Семейная жизнь вполне его удовлетворяла. Супруга его была научным работником, у них были приняты содержательные беседы на философские темы, обсуждение политических вопросов, анализ собственных воззрений… Досуг был организован однобоко. Но это, скорее всего, с точки зрения Натальи, поскольку ей хотелось бы больше бывать в обществе. Она любила искусство фотографии, ее привлекали вернисажи, выставки, галереи. Но чаще всего она отправлялась туда одна или с подругами, поскольку идеальный досуг в понимании Вадима выглядел иначе: вечер за чаем, новости у телевизора, краткая беседа с сыном. Изредка выезд на природу. Но это если кто-то из друзей пригласит. Впрочем, никаких антагонизмов, серьезных разногласий и противоречий по каким-либо основополагающим вопросам организации семейной жизни у них не было. Что касается любви, то Вадим никогда не задумывался над этим. Спроси его внезапно: любишь ли ты свою жену? Он, не сомневаясь ни секунды, ответил бы: конечно. А как это – любит? – он самому себе не смог бы объяснить. Скучает? Думает? Стремится домой, чтобы побыть рядом, поговорить? Ну да, наверное. Только при приближении к данному вопросу уверенность пропадала, и он быстро уходил от подобных раздумий.
Вниманием женщин он, можно сказать, был избалован, поскольку девичья молодежно-институтская тусовка не могла не замечать столь интересного молодого человека, каким являлся Вадим, и всячески оказывала ему знаки внимания и делала определенные намеки. Он успел привыкнуть к этой энергии интереса и желания, которой был окружен. Но пребывал в ней постольку-поскольку… Глубоко его милые девушки не задевали, не тревожили и не вызывали той грусти и томления, по наличию которых можно было судить о влюбленности или хотя бы о нежных флюидах, каким характеризуется любой флирт.
Нет, он не был ни влюбчивым, ни ветреным, ни гулящим. Так… Что-то трепетало где-то в тайниках его сердца – ожидание ли страсти или любовной неги – но никогда он не отдавал себе отчета в этом затаенном трепете. Все его амбиции и мечты были сопряжены с работой: научные конференции, публикации, монографии, лекции, подготовка к написанию докторской диссертации. Именно защита докторской открывала доступ к более высокому статусу профессора и даже, возможно, к заведованию кафедрой, что очень даже грело и влекло. Пусть не сейчас, в перспективе… Но тем не менее.
Когда перед ним возникла Надежда, он никак не мог взять в толк, о чем она говорит. Какая-то девочка Аня, временная его ученица, детская влюбленность… Он-то здесь при чем?

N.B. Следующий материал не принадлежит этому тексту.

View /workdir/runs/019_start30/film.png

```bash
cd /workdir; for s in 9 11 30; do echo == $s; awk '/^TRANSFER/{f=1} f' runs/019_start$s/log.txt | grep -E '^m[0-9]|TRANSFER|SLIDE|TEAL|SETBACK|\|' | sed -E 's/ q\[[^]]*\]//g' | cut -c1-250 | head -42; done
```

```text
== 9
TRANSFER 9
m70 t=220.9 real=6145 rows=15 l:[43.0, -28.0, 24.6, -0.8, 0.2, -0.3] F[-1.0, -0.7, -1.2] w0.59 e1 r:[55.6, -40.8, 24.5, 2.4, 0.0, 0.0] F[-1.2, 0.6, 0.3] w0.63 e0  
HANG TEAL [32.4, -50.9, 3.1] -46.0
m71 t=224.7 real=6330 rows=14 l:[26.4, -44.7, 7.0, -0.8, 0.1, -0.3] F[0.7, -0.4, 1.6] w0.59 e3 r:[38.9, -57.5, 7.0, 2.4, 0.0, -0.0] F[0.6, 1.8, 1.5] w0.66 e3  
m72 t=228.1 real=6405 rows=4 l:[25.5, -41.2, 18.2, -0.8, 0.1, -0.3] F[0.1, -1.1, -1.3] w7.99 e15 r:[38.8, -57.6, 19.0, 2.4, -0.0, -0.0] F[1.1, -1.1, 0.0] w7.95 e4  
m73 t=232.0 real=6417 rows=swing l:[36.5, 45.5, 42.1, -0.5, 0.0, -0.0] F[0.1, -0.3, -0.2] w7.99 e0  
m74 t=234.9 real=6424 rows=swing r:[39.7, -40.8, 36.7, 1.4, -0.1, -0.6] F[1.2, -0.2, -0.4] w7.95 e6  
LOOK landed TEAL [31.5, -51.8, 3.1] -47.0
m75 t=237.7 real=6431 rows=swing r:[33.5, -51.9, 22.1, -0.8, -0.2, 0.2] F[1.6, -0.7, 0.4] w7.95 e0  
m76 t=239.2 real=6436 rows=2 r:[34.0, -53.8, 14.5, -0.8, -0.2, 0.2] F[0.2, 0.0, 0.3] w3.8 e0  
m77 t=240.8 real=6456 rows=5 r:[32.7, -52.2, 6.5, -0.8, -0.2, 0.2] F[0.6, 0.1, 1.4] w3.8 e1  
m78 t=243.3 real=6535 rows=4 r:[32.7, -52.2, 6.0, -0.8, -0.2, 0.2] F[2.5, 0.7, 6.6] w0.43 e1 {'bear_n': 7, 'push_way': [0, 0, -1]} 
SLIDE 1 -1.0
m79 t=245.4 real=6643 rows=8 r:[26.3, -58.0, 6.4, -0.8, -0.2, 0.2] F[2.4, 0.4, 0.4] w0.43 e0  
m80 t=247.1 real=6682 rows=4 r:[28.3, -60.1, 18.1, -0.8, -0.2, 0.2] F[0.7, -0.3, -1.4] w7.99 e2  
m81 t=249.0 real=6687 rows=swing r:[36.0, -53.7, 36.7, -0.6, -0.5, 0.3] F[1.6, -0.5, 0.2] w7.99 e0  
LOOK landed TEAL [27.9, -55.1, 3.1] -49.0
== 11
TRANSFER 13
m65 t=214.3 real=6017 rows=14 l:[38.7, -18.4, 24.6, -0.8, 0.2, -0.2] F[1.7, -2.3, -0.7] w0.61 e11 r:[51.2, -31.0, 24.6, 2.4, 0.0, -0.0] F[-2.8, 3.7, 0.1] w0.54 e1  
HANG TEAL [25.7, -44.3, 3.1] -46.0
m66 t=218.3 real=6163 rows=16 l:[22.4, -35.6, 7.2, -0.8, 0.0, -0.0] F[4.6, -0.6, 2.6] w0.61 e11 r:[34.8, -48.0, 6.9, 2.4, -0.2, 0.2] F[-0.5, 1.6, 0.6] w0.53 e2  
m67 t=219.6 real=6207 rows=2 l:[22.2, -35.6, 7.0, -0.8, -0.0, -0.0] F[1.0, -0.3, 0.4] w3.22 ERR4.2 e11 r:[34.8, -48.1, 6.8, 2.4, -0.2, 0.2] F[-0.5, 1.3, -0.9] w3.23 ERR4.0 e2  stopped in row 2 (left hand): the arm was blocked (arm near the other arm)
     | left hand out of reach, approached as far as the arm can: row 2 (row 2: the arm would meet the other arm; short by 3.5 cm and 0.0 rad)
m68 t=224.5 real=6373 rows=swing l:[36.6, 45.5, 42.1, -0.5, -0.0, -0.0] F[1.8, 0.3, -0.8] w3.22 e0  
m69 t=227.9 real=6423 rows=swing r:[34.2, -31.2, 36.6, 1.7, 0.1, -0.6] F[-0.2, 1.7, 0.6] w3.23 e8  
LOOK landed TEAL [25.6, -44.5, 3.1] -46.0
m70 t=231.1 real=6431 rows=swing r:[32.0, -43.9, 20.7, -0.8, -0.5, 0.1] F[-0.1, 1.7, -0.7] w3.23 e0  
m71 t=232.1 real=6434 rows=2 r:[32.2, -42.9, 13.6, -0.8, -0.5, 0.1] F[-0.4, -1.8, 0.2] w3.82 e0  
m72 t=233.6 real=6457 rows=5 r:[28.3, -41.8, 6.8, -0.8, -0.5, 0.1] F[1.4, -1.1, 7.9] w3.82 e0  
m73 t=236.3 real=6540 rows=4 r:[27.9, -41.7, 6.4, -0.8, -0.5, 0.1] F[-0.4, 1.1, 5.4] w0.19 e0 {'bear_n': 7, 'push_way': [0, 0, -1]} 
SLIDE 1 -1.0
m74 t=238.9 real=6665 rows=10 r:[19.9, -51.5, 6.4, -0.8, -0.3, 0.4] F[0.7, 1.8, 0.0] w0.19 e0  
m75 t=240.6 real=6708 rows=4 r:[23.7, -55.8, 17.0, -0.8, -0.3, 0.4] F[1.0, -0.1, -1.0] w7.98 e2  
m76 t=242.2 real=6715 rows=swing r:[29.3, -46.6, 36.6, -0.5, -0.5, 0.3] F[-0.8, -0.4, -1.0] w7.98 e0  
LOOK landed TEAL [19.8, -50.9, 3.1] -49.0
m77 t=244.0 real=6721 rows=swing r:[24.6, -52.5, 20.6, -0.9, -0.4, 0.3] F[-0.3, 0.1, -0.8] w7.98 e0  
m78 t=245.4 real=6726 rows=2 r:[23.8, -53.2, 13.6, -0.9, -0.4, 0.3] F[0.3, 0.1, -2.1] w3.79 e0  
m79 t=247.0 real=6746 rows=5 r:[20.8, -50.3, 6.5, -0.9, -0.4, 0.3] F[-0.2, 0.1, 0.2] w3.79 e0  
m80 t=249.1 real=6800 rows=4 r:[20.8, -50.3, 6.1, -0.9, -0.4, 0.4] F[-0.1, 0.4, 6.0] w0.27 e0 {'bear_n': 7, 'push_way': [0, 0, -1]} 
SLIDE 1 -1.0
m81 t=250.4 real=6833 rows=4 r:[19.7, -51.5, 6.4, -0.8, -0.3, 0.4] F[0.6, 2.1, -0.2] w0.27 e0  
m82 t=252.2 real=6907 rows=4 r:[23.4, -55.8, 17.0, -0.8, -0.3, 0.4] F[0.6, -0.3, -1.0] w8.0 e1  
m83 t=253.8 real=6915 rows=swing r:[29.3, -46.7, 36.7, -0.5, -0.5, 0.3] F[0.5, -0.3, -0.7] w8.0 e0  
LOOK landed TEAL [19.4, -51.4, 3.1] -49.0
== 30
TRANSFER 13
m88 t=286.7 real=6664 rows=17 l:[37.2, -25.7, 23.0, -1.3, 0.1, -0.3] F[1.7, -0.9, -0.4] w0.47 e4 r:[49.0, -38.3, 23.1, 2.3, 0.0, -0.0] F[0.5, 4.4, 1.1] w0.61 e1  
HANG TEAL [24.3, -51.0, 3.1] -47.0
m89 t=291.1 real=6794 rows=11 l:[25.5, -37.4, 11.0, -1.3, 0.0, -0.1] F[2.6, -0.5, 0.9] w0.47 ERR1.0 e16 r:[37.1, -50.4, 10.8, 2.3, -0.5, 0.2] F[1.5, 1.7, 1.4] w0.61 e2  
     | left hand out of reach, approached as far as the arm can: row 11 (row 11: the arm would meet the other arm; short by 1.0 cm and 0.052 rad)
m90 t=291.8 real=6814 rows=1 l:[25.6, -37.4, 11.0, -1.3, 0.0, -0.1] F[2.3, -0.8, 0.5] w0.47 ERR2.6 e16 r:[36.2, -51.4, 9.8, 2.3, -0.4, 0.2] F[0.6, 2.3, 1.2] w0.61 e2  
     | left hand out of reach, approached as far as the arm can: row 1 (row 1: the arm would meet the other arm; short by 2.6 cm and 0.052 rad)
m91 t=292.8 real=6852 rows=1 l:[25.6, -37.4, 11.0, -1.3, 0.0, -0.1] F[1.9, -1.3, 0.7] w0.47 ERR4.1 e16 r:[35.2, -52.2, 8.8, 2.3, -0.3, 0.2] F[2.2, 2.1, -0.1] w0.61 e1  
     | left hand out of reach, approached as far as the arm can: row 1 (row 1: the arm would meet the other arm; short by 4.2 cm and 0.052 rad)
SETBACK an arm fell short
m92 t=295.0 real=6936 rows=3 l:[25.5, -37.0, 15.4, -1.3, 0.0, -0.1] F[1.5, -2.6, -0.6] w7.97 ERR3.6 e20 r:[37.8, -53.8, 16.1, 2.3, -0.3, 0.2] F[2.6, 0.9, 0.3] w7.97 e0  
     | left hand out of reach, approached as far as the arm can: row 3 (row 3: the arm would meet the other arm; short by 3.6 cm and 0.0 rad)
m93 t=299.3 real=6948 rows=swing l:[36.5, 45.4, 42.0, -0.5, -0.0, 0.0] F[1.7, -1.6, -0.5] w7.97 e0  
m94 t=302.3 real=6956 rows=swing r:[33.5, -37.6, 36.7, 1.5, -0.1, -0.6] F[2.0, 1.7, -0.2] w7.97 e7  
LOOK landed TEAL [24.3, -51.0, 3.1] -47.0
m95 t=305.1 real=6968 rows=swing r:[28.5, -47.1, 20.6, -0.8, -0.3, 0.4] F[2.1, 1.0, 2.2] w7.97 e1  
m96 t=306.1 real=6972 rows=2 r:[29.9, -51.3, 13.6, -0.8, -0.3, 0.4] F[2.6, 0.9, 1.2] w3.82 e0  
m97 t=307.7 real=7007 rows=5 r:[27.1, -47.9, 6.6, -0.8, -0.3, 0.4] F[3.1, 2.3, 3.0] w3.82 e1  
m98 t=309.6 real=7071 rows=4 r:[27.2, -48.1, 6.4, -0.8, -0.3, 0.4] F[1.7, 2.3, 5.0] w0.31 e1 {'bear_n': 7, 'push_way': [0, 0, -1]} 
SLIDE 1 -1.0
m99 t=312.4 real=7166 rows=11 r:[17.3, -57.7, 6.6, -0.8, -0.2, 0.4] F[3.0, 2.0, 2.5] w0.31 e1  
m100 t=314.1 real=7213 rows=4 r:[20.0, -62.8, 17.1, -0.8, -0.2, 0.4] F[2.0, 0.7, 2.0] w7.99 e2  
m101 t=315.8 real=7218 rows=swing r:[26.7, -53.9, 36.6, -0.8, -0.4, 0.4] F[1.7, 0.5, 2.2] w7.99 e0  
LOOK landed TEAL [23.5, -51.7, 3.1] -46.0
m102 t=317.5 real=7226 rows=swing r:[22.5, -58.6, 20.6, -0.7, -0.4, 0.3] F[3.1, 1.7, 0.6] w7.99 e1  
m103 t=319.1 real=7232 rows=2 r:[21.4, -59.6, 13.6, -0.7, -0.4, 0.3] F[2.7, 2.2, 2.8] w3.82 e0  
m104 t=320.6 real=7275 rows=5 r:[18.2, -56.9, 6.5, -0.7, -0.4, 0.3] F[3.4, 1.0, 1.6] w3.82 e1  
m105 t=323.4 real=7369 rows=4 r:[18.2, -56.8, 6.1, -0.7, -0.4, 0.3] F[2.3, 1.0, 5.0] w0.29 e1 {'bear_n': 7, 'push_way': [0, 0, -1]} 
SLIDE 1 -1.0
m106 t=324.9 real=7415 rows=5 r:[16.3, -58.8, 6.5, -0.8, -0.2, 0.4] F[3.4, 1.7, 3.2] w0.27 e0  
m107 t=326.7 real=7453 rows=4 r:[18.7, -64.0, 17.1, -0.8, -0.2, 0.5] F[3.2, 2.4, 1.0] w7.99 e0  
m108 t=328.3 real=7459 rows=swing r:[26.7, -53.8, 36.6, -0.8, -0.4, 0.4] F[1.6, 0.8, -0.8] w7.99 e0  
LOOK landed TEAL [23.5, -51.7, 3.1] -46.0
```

– Постойте-постойте! – остановил Вадим словесный поток Надежды. – Пожалуйста, еще раз сначала. Я ничего не понял.
Она замолчала, отчего-то тяжело вздохнула и как будто даже засмущалась:
– Вы извините, я, наверное, отвлекаю вас… Но я волнуюсь за дочь.
– А что с ней? – ошеломленно переспрашивал он, так до конца и не поняв, о ком идет речь.
В какой-то момент Надежда поняла, что ситуация выглядит комично. Наверное, она и вправду что-то напутала. Или Аня напридумывала гораздо больше, чем есть на самом деле, или этот преподаватель что-то скрывает. Но вроде нет, не похоже. Слишком искренне он удивлен, естественен и правдоподобен в своем изумлении. Она вдруг сникла, оборвав саму себя чуть ли не на полуслове, и отвернулась.